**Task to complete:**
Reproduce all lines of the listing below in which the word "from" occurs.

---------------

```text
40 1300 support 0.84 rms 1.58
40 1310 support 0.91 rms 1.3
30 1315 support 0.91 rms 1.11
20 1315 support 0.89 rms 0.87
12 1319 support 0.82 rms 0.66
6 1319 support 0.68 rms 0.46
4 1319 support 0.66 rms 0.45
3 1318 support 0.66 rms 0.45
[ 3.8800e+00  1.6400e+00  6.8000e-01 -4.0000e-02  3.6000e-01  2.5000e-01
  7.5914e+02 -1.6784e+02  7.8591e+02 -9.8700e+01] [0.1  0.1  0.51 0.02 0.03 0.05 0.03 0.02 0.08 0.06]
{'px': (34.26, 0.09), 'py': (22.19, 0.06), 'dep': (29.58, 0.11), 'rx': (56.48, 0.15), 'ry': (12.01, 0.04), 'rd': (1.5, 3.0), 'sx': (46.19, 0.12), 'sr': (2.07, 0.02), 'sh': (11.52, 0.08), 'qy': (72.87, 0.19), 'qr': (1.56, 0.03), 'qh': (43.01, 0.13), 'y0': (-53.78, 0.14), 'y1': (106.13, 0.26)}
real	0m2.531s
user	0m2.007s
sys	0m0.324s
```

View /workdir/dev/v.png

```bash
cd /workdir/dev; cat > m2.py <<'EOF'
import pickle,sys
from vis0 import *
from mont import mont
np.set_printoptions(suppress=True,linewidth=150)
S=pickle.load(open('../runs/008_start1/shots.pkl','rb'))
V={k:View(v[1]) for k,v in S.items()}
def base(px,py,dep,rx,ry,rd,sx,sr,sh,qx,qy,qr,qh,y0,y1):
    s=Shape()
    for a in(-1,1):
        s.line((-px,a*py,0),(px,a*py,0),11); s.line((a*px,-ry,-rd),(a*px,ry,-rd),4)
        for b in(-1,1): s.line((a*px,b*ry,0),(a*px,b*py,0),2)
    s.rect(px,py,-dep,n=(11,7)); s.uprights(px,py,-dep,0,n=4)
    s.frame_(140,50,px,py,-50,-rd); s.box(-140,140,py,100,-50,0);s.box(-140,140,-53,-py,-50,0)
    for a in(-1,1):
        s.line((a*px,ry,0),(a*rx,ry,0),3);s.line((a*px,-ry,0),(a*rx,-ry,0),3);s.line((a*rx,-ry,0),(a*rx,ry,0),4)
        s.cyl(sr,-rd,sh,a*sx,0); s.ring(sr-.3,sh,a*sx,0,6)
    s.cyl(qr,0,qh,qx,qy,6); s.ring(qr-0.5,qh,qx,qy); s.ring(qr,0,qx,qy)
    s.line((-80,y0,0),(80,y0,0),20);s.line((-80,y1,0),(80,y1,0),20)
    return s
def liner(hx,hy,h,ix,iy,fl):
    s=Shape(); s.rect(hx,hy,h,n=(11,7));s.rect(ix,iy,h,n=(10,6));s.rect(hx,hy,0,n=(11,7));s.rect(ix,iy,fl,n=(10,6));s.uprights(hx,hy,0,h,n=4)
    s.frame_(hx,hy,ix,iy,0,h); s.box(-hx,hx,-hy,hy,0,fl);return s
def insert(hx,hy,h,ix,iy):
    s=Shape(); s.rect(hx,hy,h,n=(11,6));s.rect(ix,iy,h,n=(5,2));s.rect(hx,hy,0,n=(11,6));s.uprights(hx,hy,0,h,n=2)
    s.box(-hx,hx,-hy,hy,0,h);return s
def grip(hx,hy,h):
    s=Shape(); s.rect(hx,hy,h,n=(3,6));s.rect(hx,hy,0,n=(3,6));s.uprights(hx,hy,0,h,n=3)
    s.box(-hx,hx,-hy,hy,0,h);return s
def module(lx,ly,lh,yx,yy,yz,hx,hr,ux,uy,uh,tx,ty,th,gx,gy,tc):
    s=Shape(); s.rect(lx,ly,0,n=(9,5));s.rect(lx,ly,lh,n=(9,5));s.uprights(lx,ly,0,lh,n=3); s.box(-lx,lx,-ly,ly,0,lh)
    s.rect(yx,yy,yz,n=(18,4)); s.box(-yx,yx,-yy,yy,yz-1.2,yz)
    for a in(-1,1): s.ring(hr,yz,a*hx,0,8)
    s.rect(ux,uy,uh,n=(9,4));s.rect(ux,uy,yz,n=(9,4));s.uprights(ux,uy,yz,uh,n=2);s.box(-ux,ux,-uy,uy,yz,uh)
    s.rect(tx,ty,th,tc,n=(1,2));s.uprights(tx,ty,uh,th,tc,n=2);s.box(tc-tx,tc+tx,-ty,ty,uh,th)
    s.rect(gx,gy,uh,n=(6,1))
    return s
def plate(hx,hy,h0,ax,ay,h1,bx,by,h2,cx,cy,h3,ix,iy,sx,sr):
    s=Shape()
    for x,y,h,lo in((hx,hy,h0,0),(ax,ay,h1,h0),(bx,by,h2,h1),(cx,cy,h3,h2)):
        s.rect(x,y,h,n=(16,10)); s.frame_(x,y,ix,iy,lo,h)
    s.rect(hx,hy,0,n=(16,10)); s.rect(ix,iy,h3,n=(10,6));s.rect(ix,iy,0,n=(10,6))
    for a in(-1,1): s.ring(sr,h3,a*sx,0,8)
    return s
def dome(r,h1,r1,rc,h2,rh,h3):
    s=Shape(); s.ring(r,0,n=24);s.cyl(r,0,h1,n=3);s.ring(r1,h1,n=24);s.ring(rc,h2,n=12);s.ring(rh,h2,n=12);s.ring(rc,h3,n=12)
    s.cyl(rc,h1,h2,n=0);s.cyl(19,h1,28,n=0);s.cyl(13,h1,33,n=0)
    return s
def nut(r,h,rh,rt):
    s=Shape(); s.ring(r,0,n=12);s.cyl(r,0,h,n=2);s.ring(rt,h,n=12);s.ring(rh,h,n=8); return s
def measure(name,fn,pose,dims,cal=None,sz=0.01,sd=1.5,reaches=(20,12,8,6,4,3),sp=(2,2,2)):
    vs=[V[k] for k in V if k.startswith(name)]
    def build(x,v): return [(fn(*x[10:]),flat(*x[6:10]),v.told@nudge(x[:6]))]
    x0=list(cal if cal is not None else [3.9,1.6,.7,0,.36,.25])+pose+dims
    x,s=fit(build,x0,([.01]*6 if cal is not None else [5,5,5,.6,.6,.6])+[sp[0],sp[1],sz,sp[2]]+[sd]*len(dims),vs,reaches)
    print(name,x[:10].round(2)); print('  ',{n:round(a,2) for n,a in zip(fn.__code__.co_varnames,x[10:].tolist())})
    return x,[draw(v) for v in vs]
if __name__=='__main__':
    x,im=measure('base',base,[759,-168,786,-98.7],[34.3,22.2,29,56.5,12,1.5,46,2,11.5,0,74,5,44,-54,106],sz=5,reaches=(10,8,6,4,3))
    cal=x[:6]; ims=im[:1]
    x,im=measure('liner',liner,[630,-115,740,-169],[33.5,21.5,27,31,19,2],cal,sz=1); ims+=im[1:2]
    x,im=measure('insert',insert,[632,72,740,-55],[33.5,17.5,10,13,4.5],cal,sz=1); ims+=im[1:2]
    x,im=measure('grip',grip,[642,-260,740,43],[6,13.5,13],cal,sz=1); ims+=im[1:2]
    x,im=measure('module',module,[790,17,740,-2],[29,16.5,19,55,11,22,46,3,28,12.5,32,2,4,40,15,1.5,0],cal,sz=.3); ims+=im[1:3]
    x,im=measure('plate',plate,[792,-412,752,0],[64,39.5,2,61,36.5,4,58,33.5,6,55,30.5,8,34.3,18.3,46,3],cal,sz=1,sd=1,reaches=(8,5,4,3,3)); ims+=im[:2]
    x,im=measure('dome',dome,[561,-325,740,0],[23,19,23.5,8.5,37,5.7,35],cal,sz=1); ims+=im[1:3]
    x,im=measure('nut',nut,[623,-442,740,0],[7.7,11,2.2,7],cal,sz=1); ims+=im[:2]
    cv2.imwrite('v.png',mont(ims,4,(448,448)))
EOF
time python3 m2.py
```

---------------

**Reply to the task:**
from vis0 import *
from mont import mont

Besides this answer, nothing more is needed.